In response to this, when Trinity Buoy Wharf Trust took over sponsorship of the Prize in 2018, they introduced a new award, one which pays tribute to Farthing’s sentiments and seeks to promote drawing as a practical and highly transferrable skill. The Working Drawing Prize, now worth £2,000, will recognise a preparatory drawing of a project or work which may be realised in any form.

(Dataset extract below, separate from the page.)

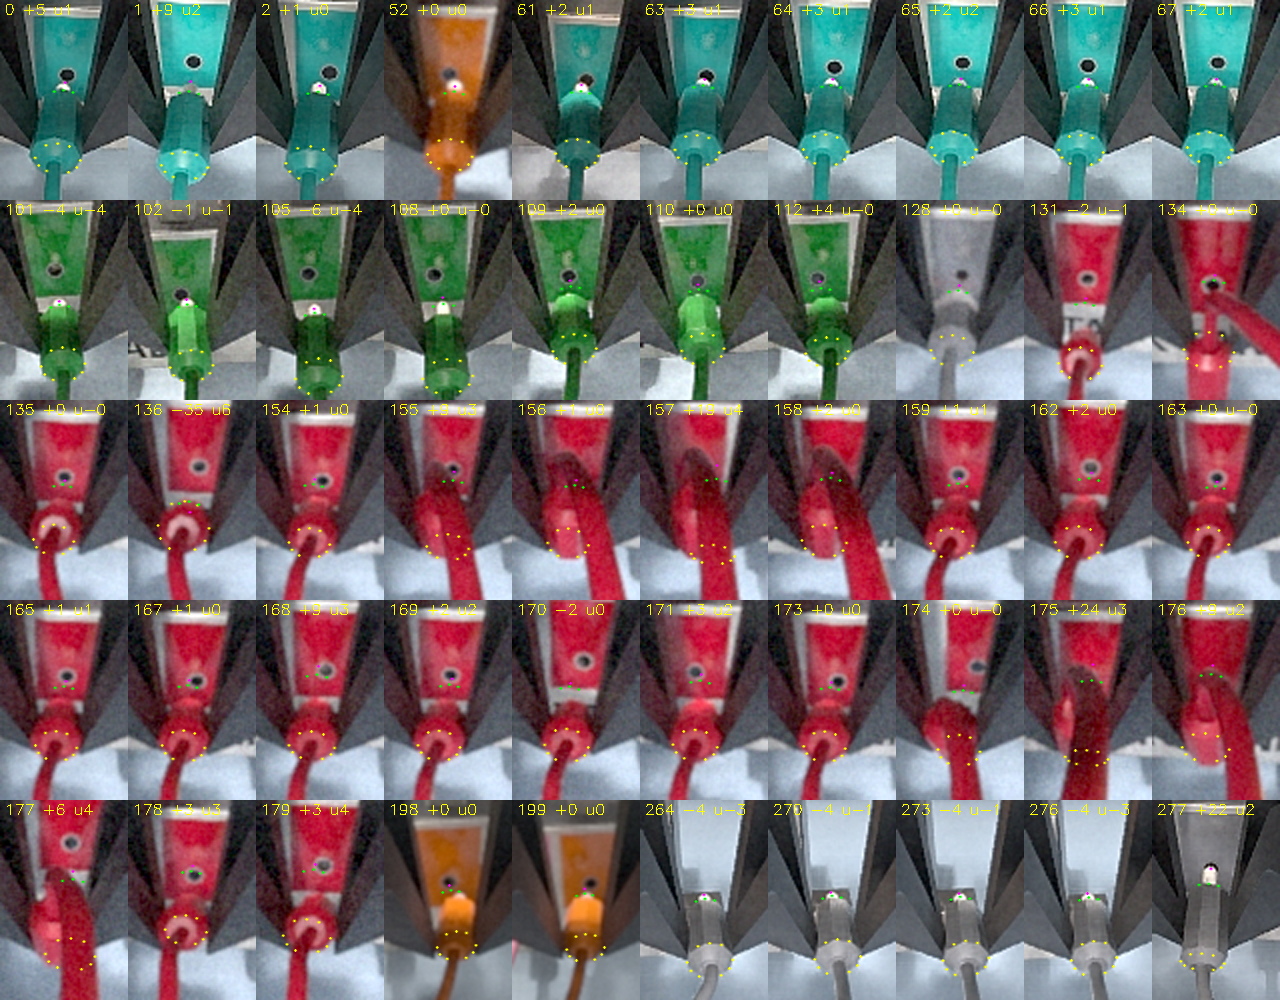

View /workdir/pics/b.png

In 2018, the Working Drawing Prize was awarded to Andy Bannister for ROC Post ’64, a graphite on paper drawing measuring 24.2 x 33cm. The drawing is based on a diagram of a Royal Observer Corps (ROC) underground monitoring post from the early 1960s. Over 1,500 were built across the UK between 1957 and 1965; they were staffed by personnel who had the task of recording the position and intensity of atomic blasts and the passage of radioactive fallout in the event of nuclear war.

Created using a range of magnifiers, Bannister’s work is the product of a high level of technical skill and is testament to  drawing’s functionality as a means of communication, a language in its own right. As Farthing comments, “drawing is an  important part of our literacy.”

The Trinity Buoy Wharf Drawing Prize 2019 is now calling for entries. Artists and makers who would like to be considered for the Working Drawing Prize are invited to register online by 5pm on Wednesday 26 June 2019:  www.tbwdrawingprize.artopps.co.uk

Image: Andy Bannister, ROC Post ’64 (2017)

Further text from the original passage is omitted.